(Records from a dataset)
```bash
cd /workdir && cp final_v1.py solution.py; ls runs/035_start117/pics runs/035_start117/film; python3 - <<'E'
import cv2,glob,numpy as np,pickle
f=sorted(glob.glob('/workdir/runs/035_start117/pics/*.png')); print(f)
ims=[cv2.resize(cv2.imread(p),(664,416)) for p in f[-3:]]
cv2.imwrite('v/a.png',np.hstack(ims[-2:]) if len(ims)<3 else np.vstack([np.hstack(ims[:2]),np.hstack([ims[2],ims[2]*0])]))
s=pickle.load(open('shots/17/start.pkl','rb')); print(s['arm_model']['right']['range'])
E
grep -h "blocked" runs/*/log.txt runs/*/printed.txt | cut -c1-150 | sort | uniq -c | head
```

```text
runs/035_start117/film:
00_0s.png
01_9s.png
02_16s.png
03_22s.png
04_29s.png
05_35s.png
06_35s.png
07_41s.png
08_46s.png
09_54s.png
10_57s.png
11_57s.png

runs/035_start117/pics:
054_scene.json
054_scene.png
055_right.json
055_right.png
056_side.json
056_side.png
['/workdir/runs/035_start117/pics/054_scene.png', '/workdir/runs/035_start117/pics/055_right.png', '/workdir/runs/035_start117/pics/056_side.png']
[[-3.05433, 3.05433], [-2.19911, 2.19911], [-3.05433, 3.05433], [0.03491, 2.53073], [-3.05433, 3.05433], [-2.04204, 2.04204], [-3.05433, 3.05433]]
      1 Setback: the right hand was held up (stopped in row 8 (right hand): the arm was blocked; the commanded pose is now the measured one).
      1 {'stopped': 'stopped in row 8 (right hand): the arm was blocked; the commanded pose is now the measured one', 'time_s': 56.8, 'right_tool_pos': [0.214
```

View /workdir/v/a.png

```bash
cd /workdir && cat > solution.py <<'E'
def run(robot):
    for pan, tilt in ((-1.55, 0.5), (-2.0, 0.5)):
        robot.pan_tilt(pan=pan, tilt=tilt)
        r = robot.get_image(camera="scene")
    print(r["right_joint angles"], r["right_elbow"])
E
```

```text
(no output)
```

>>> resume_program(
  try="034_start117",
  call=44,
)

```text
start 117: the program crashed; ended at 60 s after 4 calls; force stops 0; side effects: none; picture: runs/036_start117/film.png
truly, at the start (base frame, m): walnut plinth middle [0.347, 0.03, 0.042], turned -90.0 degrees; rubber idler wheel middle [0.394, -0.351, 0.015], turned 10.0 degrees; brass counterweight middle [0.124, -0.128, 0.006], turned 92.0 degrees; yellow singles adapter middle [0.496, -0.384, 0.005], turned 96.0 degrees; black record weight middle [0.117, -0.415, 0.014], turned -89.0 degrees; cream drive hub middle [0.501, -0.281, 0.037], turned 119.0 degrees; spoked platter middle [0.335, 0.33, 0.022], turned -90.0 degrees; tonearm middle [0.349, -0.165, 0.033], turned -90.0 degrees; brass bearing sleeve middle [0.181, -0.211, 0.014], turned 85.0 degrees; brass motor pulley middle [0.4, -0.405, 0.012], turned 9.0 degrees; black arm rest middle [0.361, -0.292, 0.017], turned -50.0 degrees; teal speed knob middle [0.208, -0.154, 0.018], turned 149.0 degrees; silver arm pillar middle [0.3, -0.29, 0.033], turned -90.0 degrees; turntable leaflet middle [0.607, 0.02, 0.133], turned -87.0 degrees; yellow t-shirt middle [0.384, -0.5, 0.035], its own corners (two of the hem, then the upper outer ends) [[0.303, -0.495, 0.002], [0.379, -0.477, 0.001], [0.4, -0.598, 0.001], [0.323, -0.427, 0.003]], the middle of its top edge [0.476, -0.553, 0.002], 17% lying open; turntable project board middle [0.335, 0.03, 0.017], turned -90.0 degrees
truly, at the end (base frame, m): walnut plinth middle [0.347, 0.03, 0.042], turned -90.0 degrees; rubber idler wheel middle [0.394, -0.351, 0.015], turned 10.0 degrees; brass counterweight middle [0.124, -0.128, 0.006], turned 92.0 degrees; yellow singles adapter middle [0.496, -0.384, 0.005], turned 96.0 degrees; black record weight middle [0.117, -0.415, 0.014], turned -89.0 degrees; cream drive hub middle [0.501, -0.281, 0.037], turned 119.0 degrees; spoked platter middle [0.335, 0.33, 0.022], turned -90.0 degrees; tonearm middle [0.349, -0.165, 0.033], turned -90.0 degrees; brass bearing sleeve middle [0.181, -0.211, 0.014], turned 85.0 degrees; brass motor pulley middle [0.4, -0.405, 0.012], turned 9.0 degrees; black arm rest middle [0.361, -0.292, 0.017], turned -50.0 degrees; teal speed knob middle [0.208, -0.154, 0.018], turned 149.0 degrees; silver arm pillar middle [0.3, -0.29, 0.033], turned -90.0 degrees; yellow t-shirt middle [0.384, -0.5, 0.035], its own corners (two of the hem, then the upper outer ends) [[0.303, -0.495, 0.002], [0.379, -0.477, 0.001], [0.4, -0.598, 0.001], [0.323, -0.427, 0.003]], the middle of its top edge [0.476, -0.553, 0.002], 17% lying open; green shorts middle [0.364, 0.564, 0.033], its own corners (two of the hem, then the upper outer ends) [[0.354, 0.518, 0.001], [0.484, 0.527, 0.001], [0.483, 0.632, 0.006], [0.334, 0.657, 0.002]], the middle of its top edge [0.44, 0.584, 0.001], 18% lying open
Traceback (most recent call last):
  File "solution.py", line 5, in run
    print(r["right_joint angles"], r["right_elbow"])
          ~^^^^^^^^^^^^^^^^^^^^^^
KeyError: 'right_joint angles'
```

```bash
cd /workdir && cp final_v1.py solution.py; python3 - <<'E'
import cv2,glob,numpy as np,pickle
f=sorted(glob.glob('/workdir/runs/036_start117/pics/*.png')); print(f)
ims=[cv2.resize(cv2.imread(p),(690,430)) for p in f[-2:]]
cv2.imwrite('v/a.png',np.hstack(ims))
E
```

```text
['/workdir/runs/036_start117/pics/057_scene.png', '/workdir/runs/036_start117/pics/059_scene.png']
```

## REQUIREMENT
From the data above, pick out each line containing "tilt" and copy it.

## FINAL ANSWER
    for pan, tilt in ((-1.55, 0.5), (-2.0, 0.5)):
        robot.pan_tilt(pan=pan, tilt=tilt)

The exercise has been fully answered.